O Brasil vive hoje um paradoxo curioso: os números mostram um desemprego baixo como há décadas não se via, mas, ao mesmo tempo, ainda somos um país onde quase metade da força de trabalho atua de maneira informal e a produtividade patina. É como se estivéssemos com a casa cheia, mas com pouca luz — muita gente trabalhando, mas produzindo pouco, ganhando pouco e com poucas perspectivas de crescimento. É um cenário que exige menos discursos e mais coragem para enfrentar o problema onde ele realmente está: na qualidade dos empregos, e não apenas na quantidade.
A informalidade é o coração desse impasse. Ela não é apenas um retrato estatístico; é uma realidade que molda o cotidiano de milhões de brasileiros que trabalham sem registro, sem proteção social e sem possibilidade concreta de ascensão. Essa massa de trabalhadores, embora esteja ocupada, permanece presa a atividades de baixa complexidade, baixa renda e alta vulnerabilidade.
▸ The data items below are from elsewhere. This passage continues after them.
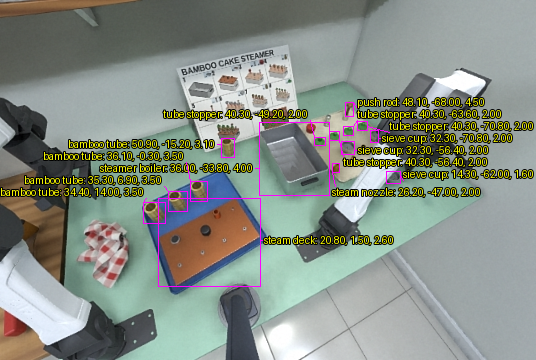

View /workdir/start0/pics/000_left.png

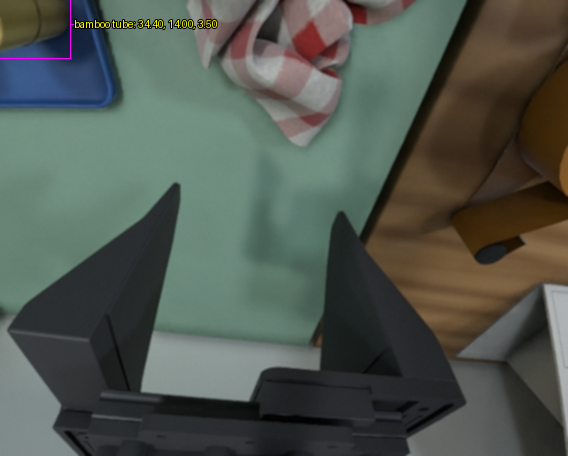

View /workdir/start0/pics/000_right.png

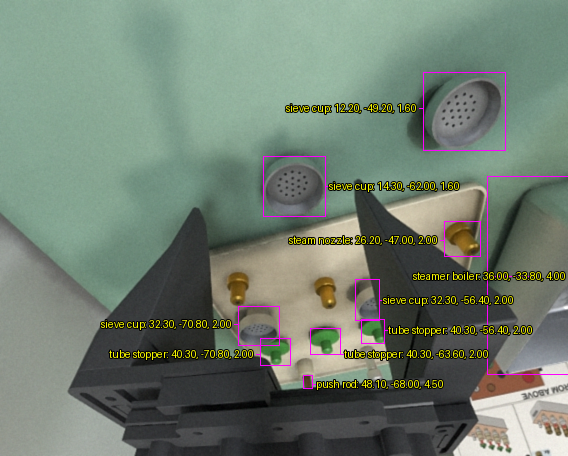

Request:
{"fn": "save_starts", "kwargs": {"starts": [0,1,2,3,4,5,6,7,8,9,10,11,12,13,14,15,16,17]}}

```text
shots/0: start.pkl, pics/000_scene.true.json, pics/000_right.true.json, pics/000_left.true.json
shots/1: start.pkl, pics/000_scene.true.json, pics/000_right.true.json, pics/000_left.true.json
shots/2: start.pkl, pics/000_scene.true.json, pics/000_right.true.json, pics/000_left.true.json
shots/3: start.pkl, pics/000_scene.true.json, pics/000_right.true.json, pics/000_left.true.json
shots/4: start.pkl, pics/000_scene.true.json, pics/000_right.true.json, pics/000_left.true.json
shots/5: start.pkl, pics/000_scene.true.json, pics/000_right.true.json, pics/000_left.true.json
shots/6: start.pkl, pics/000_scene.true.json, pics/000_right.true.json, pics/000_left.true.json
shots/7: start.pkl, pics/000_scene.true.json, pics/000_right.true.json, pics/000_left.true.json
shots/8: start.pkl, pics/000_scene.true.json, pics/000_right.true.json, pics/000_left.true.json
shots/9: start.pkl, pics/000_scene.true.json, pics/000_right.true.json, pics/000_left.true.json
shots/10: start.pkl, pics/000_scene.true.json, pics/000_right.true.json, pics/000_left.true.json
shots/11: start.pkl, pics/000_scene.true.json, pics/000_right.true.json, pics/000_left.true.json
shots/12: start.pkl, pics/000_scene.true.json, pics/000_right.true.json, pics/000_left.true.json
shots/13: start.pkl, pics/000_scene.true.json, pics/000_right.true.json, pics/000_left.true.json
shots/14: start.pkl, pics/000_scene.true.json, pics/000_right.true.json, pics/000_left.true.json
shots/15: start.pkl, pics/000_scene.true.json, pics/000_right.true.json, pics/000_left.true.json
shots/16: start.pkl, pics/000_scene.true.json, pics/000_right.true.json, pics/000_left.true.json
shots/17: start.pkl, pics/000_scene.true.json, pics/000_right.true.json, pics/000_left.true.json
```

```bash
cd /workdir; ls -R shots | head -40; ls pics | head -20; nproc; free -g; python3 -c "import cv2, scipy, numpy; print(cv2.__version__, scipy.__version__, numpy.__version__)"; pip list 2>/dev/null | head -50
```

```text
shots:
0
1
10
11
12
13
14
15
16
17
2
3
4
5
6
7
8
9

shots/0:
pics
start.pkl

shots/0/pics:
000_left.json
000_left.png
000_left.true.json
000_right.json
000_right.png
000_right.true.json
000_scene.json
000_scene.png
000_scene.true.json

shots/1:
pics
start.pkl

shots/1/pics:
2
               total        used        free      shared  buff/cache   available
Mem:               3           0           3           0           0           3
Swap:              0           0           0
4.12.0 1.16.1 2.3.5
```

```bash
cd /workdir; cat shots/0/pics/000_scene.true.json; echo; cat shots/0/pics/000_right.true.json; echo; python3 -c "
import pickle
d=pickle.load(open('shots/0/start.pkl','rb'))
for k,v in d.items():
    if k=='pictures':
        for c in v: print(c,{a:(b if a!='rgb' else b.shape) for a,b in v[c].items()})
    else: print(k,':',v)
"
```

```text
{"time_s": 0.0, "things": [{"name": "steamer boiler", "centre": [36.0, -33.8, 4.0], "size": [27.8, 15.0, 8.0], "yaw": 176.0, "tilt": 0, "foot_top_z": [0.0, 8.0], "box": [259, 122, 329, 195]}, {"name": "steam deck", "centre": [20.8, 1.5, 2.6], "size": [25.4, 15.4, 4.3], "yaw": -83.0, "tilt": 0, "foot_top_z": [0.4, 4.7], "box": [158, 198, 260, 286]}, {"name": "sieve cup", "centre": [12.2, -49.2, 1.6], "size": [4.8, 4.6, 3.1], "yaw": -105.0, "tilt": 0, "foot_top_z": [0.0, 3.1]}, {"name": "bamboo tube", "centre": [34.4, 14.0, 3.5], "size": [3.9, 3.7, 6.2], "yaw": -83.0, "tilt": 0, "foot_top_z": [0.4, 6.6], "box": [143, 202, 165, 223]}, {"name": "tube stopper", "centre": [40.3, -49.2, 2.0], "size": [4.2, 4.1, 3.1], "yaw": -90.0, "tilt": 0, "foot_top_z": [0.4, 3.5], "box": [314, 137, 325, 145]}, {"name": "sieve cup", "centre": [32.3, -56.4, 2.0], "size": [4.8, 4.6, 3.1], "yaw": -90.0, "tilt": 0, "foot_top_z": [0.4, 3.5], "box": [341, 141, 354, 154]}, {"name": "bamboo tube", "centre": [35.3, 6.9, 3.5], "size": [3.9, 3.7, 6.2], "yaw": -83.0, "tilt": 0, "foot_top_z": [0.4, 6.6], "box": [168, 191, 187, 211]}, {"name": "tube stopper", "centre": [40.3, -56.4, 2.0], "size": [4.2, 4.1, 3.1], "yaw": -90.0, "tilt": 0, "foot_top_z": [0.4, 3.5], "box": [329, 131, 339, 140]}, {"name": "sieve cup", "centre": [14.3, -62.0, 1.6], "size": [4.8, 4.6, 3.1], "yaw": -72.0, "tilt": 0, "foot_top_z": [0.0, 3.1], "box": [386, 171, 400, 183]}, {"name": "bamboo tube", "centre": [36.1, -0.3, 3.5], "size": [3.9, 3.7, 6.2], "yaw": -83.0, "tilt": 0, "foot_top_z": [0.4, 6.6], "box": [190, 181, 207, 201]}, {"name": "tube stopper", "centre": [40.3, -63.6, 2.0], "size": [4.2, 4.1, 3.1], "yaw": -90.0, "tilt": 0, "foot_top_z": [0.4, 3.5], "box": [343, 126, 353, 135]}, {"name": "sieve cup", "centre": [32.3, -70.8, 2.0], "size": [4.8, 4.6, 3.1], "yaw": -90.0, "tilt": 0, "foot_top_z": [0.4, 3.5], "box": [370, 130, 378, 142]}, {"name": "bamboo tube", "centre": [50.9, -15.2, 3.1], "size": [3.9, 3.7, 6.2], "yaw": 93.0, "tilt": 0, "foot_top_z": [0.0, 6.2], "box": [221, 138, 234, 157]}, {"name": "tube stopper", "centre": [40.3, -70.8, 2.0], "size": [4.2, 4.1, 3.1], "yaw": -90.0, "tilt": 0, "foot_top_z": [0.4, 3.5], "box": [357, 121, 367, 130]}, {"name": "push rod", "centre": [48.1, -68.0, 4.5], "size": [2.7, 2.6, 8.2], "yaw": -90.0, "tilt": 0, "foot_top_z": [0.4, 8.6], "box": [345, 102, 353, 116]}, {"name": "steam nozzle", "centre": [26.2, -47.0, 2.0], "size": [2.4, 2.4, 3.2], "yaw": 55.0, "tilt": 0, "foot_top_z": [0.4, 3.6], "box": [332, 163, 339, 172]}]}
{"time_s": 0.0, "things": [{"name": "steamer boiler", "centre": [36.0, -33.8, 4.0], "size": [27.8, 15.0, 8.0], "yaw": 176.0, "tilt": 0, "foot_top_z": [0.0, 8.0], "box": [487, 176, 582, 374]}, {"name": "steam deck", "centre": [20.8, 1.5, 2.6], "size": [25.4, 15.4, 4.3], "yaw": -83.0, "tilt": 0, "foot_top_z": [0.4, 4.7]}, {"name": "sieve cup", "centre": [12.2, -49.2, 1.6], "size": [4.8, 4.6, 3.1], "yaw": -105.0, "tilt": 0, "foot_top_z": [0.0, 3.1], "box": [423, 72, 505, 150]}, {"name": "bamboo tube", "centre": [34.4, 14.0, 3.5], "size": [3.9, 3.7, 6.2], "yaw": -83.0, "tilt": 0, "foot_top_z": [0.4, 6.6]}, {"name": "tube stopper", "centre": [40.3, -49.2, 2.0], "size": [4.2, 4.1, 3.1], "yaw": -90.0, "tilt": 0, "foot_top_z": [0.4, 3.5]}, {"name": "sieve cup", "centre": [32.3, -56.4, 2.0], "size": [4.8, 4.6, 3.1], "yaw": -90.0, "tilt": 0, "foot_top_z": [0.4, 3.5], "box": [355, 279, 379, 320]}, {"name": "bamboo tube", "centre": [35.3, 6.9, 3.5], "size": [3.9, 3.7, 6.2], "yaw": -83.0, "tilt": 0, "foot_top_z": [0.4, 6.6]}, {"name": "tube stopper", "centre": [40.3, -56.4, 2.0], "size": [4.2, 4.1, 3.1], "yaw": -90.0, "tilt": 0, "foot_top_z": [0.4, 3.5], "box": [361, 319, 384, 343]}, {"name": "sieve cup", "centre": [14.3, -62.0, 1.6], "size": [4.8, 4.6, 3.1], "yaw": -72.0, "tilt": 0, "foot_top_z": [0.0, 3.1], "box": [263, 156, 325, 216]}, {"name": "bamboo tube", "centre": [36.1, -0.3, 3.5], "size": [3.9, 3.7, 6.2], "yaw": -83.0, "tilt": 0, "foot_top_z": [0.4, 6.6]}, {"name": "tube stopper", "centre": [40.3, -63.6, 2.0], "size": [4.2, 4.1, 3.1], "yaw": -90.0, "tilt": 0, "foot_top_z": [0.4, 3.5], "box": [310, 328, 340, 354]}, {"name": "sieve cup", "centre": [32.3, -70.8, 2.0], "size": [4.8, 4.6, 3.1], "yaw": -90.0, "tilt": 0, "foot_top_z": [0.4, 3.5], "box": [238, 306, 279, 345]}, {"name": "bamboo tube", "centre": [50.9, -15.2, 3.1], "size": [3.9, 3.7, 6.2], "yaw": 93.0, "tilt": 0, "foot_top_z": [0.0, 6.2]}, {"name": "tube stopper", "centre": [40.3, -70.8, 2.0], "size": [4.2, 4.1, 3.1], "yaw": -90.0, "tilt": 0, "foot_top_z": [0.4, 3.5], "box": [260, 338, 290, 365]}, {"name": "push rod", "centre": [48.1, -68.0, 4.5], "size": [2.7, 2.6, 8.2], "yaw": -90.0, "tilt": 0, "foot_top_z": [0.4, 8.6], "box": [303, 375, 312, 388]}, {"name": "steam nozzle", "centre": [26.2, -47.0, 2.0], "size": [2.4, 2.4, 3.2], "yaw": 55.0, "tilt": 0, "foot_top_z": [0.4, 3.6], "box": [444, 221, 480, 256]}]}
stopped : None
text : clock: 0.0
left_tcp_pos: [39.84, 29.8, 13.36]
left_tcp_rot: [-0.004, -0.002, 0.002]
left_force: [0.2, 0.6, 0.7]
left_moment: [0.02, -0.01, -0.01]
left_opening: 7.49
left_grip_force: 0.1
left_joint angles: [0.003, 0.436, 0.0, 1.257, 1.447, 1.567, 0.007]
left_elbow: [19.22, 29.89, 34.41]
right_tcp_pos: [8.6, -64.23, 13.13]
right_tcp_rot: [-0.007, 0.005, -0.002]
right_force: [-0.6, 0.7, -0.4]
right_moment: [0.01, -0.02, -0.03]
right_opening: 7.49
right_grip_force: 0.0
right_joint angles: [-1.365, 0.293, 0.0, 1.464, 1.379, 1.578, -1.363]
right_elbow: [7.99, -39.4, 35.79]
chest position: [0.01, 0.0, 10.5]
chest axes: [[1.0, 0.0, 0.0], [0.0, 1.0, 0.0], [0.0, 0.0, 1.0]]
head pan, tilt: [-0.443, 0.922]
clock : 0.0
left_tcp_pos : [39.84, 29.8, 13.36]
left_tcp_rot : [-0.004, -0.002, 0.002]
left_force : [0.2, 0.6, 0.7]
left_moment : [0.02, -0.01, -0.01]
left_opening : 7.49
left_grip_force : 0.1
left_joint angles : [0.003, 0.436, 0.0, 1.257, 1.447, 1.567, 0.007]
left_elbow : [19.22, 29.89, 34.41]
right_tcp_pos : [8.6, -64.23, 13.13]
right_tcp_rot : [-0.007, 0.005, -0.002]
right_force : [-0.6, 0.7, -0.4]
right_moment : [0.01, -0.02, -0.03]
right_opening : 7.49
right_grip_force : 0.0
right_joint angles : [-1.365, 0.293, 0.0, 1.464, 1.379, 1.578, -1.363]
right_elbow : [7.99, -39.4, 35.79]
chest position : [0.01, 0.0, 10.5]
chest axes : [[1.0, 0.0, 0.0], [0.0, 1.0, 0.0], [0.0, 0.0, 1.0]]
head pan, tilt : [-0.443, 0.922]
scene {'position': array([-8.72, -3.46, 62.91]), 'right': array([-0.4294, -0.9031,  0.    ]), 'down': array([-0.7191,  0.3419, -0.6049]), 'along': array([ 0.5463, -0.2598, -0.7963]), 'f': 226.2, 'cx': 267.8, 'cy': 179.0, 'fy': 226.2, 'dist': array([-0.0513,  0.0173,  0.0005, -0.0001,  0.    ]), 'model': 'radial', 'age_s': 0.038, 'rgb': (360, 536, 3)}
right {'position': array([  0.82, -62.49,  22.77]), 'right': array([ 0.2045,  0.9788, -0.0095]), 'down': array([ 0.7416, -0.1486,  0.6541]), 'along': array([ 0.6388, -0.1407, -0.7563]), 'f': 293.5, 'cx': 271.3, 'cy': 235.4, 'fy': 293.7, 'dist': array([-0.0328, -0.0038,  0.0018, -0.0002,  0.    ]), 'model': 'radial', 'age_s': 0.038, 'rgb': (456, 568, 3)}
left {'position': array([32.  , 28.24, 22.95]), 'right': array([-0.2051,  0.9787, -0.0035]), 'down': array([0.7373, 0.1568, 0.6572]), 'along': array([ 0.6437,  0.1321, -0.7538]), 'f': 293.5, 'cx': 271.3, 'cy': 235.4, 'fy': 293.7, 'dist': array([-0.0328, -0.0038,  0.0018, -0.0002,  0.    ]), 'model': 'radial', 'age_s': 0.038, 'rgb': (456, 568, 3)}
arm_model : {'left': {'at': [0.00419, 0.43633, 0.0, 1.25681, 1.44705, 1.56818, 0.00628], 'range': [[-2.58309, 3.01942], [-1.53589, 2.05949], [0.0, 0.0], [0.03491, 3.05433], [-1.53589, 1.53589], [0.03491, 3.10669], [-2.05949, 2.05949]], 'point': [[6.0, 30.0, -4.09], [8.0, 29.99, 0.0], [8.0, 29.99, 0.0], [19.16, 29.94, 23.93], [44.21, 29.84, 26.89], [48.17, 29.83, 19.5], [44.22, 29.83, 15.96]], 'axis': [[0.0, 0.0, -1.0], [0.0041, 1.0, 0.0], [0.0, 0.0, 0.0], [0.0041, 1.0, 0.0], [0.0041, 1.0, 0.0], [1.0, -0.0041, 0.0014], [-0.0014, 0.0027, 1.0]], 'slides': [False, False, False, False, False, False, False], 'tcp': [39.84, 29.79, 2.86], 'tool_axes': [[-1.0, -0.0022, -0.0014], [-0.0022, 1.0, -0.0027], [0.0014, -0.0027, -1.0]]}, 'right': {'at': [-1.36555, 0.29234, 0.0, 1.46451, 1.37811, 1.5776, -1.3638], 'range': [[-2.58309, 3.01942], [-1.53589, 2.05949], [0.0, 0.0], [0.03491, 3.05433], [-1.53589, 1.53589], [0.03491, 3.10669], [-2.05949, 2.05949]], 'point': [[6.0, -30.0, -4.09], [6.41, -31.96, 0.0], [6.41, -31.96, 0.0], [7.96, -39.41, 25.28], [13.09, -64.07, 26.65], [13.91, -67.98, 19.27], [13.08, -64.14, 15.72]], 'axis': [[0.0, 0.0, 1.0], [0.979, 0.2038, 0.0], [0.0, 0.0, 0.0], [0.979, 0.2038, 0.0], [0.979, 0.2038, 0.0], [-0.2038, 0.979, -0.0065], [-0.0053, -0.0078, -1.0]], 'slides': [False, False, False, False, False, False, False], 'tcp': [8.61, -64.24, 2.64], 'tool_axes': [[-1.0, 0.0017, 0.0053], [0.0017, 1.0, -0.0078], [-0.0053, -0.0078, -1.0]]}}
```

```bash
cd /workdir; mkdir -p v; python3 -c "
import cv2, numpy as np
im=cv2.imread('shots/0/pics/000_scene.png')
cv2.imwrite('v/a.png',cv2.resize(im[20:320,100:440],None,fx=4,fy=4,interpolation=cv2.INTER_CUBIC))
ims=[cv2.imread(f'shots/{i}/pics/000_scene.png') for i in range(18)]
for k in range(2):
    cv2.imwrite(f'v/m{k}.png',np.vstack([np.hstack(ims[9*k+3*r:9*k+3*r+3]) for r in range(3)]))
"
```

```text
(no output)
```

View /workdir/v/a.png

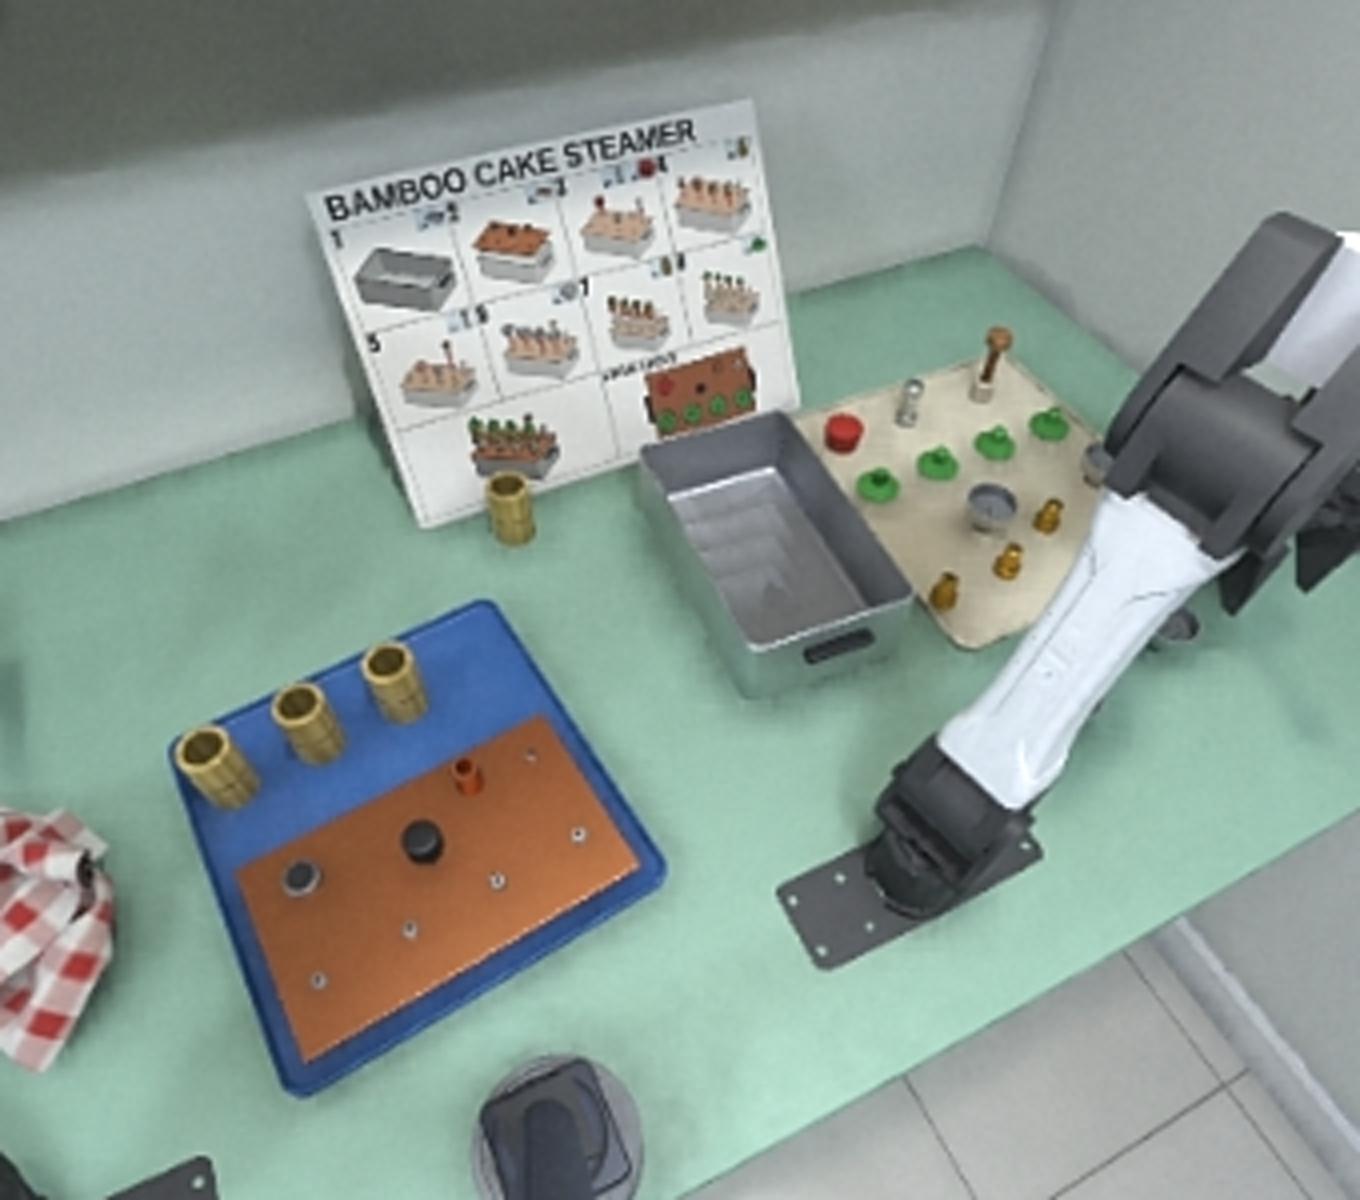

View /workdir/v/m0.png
Cada vendedor ambulante, motorista de aplicativo, diarista ou trabalhador por conta própria sem registro compõe esse mosaico de sobrevivência que, embora movimente a economia, não a transforma. O que chamamos de “mercado de trabalho aquecido” muitas vezes é, na prática, um mercado de trabalho precarizado.
E aí entra o segundo elemento desse triângulo: o desemprego. Sim, a taxa caiu. Sim, houve avanço importante desde os anos mais duros da década passada. Mas, por trás da boa notícia, há nuances que precisam ser encaradas. Parte da redução do desemprego vem de pessoas que aceitaram ocupações abaixo de sua qualificação, ou com menos horas do que gostariam, ou ainda de gente que simplesmente desistiu de procurar. Isso significa que o quadro é menos brilhante do que parece: não basta colocar pessoas em qualquer vaga; é preciso dar a elas a chance de desenvolver capacidades e construir uma trajetória digna. Sem isso, o país gira, mas não sai do lugar.
O terceiro ponto — talvez o mais ignorado — é a produtividade. Países que crescem sustentadamente fazem isso porque produzem mais com o mesmo número de trabalhadores. No Brasil, acontece o contrário: para crescer, precisamos empregar cada vez mais pessoas, e ainda assim produzimos pouco. É como remar com muitos braços, mas com o barco furado. A informalidade é, novamente, a grande vilã. Empresas informais ou sem estrutura não investem em tecnologia, não treinam seus funcionários, não organizam processos. O resultado é previsível: trabalhadores pouco treinados, fazendo tarefas simples, com ferramentas improvisadas. Nenhum país se modernizou apoiado nesse modelo.
Mas a verdade é que esse círculo vicioso também tem raízes profundas. A burocracia sufoca pequenos negócios. Abrir e manter uma empresa no Brasil ainda é caro e complicado. A educação básica é falha, o que empurra muitos jovens diretamente para o trabalho informal. A desigualdade regional cria um país de velocidades diferentes — enquanto algumas capitais atraem empresas de alta tecnologia, boa parte do interior ainda depende de serviços simples e comércio de sobrevivência.
A grande pergunta é: como romper esse ciclo? A resposta passa por coragem política e visão estratégica. Não há saída mágica, mas há caminhos claros. É preciso simplificar a vida de quem quer empreender formalmente, reduzindo custos e amarras. É urgente investir em qualificação profissional, não com programas improvisados, mas com ensino técnico de qualidade, alinhado às demandas reais das empresas. É necessário conectar micro e pequenas empresas a cadeias produtivas mais modernas, oferecendo crédito, inovação e gestão. E, acima de tudo, é preciso construir um ambiente de negócios que premie a eficiência, e não a informalidade.
Um país com baixa produtividade, alta informalidade e desigualdade estrutural seguirá condenado ao crescimento medíocre. O Brasil não pode mais aceitar essa sina. Temos talento, criatividade, força de trabalho abundante e um mercado interno gigantesco — mas precisamos usar esses ativos para construir empregos de verdade, com qualificação, tecnologia e segurança.
A informalidade não é um destino; é uma escolha coletiva que pode ser substituída por um projeto de desenvolvimento que inclua e eleve as pessoas. O Brasil que cresce com qualidade não é aquele que apenas emprega mais gente, mas aquele que cria condições para que cada pessoa produza mais, ganhe mais e viva melhor. E essa, sim, é a agenda que pode nos tirar da repetição eterna do “quase lá” e nos colocar, enfim, no caminho do futuro.